Skylarking (shown above), was the ninth studio album by innovative and melodic English rockers, XTC, and was released in late October 1986 on Geffen Records (U.S., Virgin in UK).
Produced by Todd Rundgren, it’s a loose concept album about a nonspecific cycle, such as a day, a year, the seasons, or a life, at least according to Rolling Stone, who, in 1989, named it one of the Top 100 albums of the 1980s.
I was on them and their previous album, 25 O’Clock, by The Dukes of Stratosphear (and yes, they spelled it just that cutely), mainly because of this pseudonymous 1985 attempt to re-create the writing and even the recording techniques of 1967 and ‘68! There were to be no more than two takes for each track, and vintage equipment only!

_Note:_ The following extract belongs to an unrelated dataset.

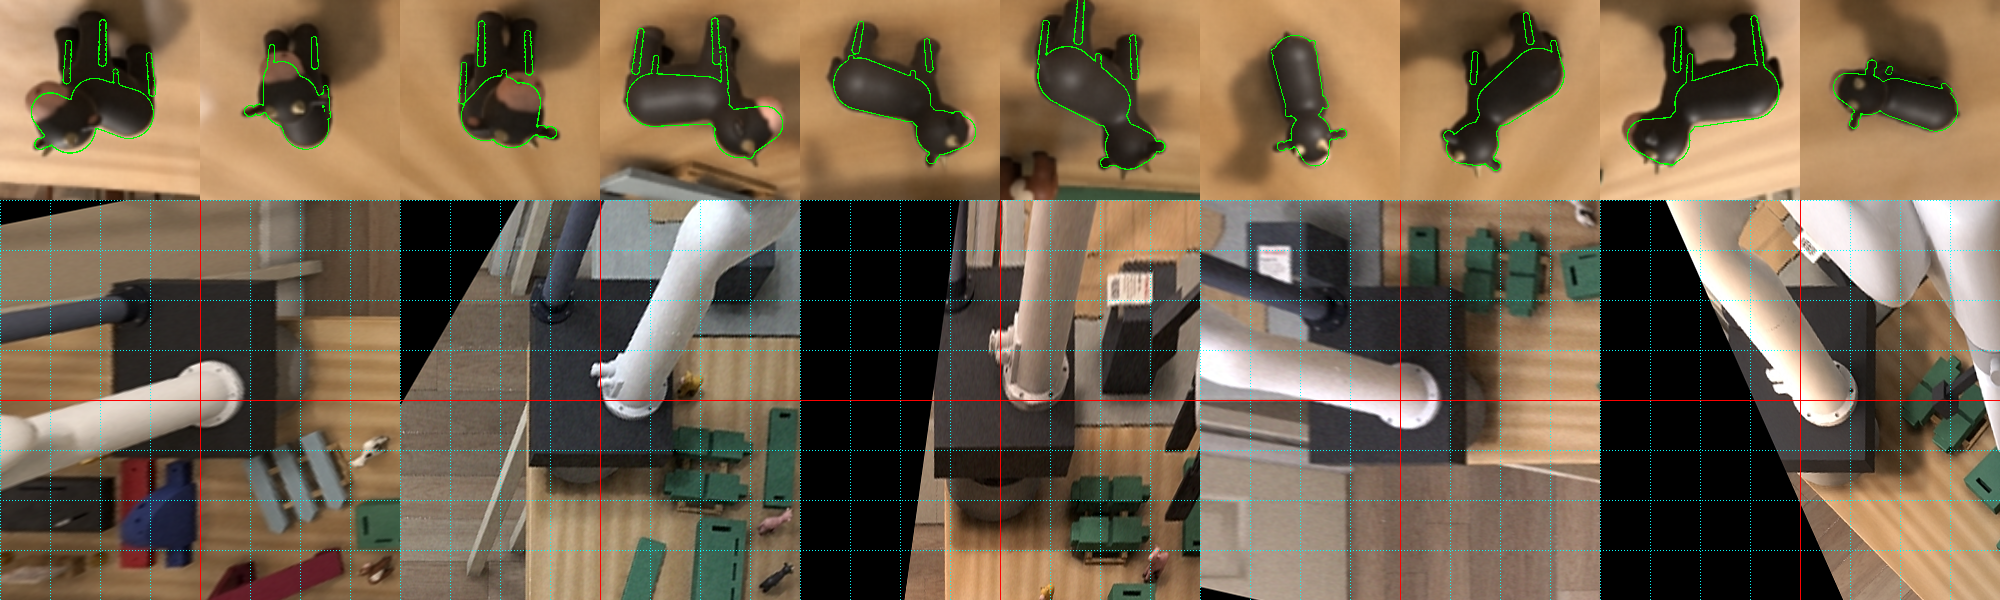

In fact, it was such a creative love letter in vinyl to “The Summer of Love,” it was actually publicized as a long-lost collection of recordings by a late 1960s group you weren’t supposed to notice wasn’t real (think Spinal Tap with Rickenbackers instead of Gibson Explorers—released, it should be noted, on April Fools Day 1985)!
Regardless, one still wonders how and why Virgin Records would put up with (or would want to put up with) such promotional shenanigans and headaches for a “brand new band”! One might also wonder why their follow-up to this XTC/Dukes side-hustle, Skylarking, would suddenly not be on Virgin, but on Geffen Records instead (at least in the U.S.)!
But, The Dukes of Stratosphear album was simply the next album of new tracks recorded by Andy Partridge (masquerading as Sir John Johns, all pictured above in suitable, and pretentious-as-it-had-to-be Dukes guise), Colin Moulding (Red Curtain), and Dave Gregory (Lord Cornelius Plum) of XTC with Gregory’s brother, farmer Ian, going by E.I.E.I. Owen.
Nevertheless, as fickle as the Lords of the Charts are, upon its release in the UK (where the band routinely outpaced its sales in the U.S.), 25 O’Clock sold twice as many copies as XTC’s then-latest album, 1984’s The Big Express, even before the Dukes’ true identity was made public!
“That was a bit upsetting to think that people preferred these pretend personalities to our own personalities; they’re trying to tell us something,” Partridge told Chris Hunt in 1989.
So, of course, a Dukes “Vol. 2” was released (if not necessarily ordered) by the label in 1987, Psonic Psunspot.